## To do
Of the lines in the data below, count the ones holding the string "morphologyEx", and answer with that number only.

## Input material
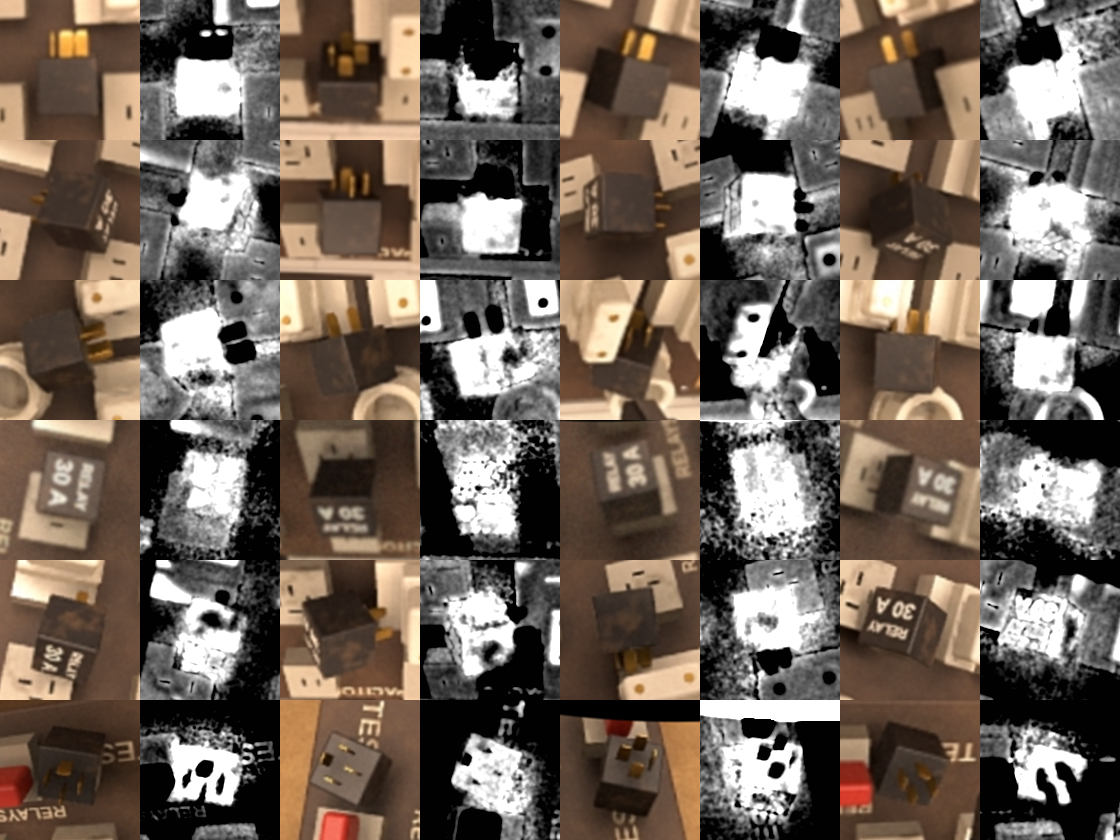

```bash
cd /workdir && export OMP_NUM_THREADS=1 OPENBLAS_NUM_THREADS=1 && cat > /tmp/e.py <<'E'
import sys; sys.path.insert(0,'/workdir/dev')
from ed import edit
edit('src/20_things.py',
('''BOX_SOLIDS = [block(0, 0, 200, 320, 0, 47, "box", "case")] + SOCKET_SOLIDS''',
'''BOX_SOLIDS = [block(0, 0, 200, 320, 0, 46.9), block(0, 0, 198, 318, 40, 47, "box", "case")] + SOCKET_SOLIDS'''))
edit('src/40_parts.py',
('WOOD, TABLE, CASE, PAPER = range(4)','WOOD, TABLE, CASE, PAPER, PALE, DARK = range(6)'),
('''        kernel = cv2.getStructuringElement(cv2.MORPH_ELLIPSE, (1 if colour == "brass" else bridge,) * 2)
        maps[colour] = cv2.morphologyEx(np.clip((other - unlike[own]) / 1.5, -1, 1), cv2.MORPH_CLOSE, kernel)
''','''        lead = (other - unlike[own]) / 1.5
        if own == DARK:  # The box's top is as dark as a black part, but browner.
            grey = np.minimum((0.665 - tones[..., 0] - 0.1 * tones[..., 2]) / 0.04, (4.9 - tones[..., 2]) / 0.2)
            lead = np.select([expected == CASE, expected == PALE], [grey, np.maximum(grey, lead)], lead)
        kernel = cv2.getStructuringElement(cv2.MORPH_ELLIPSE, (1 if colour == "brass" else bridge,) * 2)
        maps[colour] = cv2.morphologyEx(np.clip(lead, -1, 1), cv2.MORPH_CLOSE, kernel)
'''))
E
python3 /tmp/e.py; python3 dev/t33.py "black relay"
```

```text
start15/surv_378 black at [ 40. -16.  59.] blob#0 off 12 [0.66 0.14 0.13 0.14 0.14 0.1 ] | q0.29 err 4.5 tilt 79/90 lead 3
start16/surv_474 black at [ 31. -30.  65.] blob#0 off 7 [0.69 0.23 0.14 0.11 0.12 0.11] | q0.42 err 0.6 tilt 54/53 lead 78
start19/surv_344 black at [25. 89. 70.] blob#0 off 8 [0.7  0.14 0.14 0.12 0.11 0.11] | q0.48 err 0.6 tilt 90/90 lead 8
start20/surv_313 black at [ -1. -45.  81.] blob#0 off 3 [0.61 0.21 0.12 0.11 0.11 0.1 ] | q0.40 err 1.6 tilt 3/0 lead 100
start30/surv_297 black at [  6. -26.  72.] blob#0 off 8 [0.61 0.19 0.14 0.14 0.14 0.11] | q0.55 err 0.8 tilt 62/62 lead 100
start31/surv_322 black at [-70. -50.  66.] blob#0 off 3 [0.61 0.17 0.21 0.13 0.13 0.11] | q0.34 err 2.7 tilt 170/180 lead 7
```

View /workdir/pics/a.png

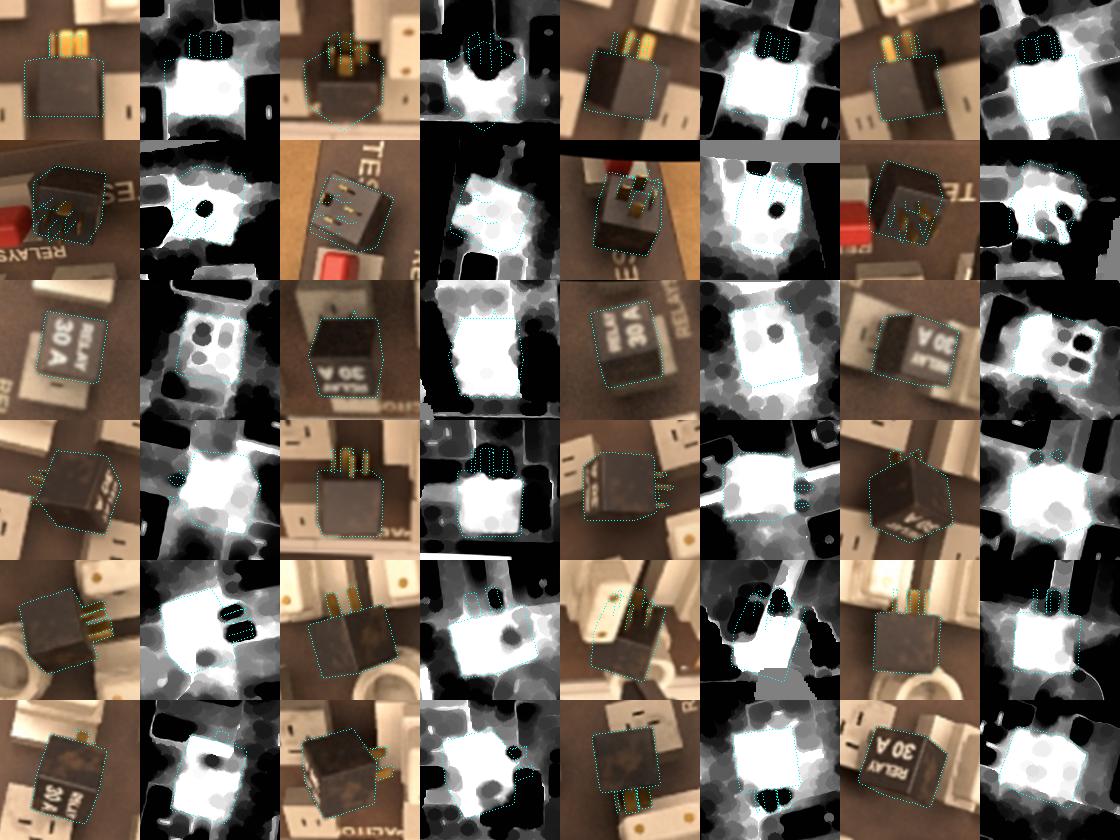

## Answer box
2